Нет, он, конечно, слышал о сидении под водой с полым камышом в качестве дыхательной трубки, вот только сильно сомневался, что у него такой номер пройдет. Тут, кроме знаний, нужно еще и умение, поди устрой все так, чтобы не всплыть в самый неподходящий момент. Пока сидишь, касаясь грунта, это контролировать можно, а как только дна не чуешь – и поплывешь по течению. Нет, на фиг эксперименты. Вон под берегом коряга, надо нарвать травы и затолкать за повязанную на голову тесьму. Вместе с корягой смотреться будет отлично, даже взошедшая луна не поможет разглядеть. А ты к тому же сможешь контролировать обстановку. В случае чего пара кинжалов в умелых руках – это вам не картошки дров поджарить.
Как и ожидал, сплавился без проблем, но направился не в тыл к гульдам, чтобы резать их, как курей. Ну скольких он мог упокоить в одиночку? Пять? Десять? Хотелось большего. Значительно большего, а для этого нужно подумать и подготовиться. Насчет «подумать» – это у него получилось спонтанно. Не случись того, что случилось, и он бы даже не думал в ту сторону. Стал бы бороться с ворогом, может, и не лицом к лицу, все больше из засады, но честным оружием. Смерть близких внесла свои коррективы. Особенно сильно переживал смерть Нежданы, при виде которой буквально вчера он плавился, словно воск. А эта кнопка – Отец Небесный, всего-то два месяца младенцу! – словно чувствовала это и ездила на нем почем зря. Бывало как раскапризничается и, пока он не возьмет ее на руки, не знает покоя. А оказавшись на руках отца, практически всегда тут же успокаивалась и начинала с ним заигрывать и гукать. И ее, живьем, в огонь!!!
Едва мысль свернула в эту сторону, как челюсти сами собой сжались с такой силой, что казалось, вот-вот начнут крошиться зубы. Из груди вырвался болезненный стон. И вызван он был вовсе не тем, что в исступлении Виктор начал колотить по твердой каменистой почве, вгонял в нее пальцы, словно в песок, ссаживал руки в кровь и срывал ногти, сгребая горсти земли. Нет. Той боли он не чувствовал. Рад бы, но не слышал он ее. В этот момент болела его душа или та малость, что от нее еще осталась.
Истерика продлилась недолго, но за это время он словно постарел на несколько лет. Те несколько минут, когда он потерял над собой контроль, выжали из него последние силы, потому как встать и продолжить путь он не мог. Но надо. Надо, иначе его близкие останутся неотмщенными. Он потом узнает, кто именно был на той усадьбе.

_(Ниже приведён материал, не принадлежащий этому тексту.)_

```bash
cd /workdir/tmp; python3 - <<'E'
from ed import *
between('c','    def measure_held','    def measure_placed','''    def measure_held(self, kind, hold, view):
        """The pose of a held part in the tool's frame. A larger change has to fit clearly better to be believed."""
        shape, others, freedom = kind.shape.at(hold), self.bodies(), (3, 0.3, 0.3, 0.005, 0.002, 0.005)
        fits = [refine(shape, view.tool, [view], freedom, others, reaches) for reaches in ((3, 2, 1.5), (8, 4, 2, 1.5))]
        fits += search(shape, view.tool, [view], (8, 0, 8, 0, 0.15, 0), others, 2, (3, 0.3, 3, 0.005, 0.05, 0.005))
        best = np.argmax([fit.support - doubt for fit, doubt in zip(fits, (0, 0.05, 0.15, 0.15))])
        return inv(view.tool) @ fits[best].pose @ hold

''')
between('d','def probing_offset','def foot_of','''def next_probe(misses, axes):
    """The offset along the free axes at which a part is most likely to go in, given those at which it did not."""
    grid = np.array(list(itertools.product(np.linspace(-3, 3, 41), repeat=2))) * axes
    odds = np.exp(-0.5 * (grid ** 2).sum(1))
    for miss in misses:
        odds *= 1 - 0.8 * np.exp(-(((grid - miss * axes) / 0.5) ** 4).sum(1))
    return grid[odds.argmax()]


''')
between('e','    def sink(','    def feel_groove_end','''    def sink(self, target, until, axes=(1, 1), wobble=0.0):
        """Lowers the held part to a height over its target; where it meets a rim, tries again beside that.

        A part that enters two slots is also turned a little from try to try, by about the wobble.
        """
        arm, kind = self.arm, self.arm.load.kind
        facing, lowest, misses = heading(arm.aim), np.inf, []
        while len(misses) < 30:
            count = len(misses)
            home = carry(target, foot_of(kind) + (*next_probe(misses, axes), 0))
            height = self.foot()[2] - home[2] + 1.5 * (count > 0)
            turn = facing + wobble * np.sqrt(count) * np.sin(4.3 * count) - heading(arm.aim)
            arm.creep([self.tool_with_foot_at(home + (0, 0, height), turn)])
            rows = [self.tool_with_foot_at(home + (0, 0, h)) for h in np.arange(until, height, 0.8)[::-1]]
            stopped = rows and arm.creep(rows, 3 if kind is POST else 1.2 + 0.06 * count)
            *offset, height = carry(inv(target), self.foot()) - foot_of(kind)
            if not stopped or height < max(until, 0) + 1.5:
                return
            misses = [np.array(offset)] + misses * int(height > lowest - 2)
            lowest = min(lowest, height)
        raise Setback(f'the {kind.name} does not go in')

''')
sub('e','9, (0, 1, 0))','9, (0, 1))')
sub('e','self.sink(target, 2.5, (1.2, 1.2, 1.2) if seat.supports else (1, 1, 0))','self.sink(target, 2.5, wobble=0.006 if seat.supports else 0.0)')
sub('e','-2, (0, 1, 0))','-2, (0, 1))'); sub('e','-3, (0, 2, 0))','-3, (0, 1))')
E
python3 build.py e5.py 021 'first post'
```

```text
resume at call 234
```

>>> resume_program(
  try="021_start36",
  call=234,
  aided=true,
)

Узнает и найдет всех, до последнего, а сейчас, чтобы заглушить боль, нужно выместить разъедающую его злость хоть на ком-нибудь.
Добраться до лошадей удалось, только когда полностью рассвело, однако словно и не было суток, проведенных на ногах: голова ясная, тело переполняет энергия, он готов горы свернуть. Однако вместо того чтобы немедленно двигаться в путь, он полез в переметные сумы. Не могли солдаты отправиться в дальний путь, не прихватив с собой хоть что-нибудь. Так оно и оказалось. В одной из сумок он нашел большой кусок копченого мяса, сыр и хлеб, в другой обнаружился еще и шмат сала. Так что вопрос с пропитанием не стоял. Он был в другом. Есть не хотелось. Виктор сумел себя пересилить. Уставившись на еду в своих руках, как на врага, стал с остервенением рвать ее зубами и жевать так, словно перемалывал вражьи кости. Да, без аппетита. Да, через не хочу. Да, где-то и с отвращением. Но он ел. Ел, потому что для мести нужны силы, а их не будет, если не есть.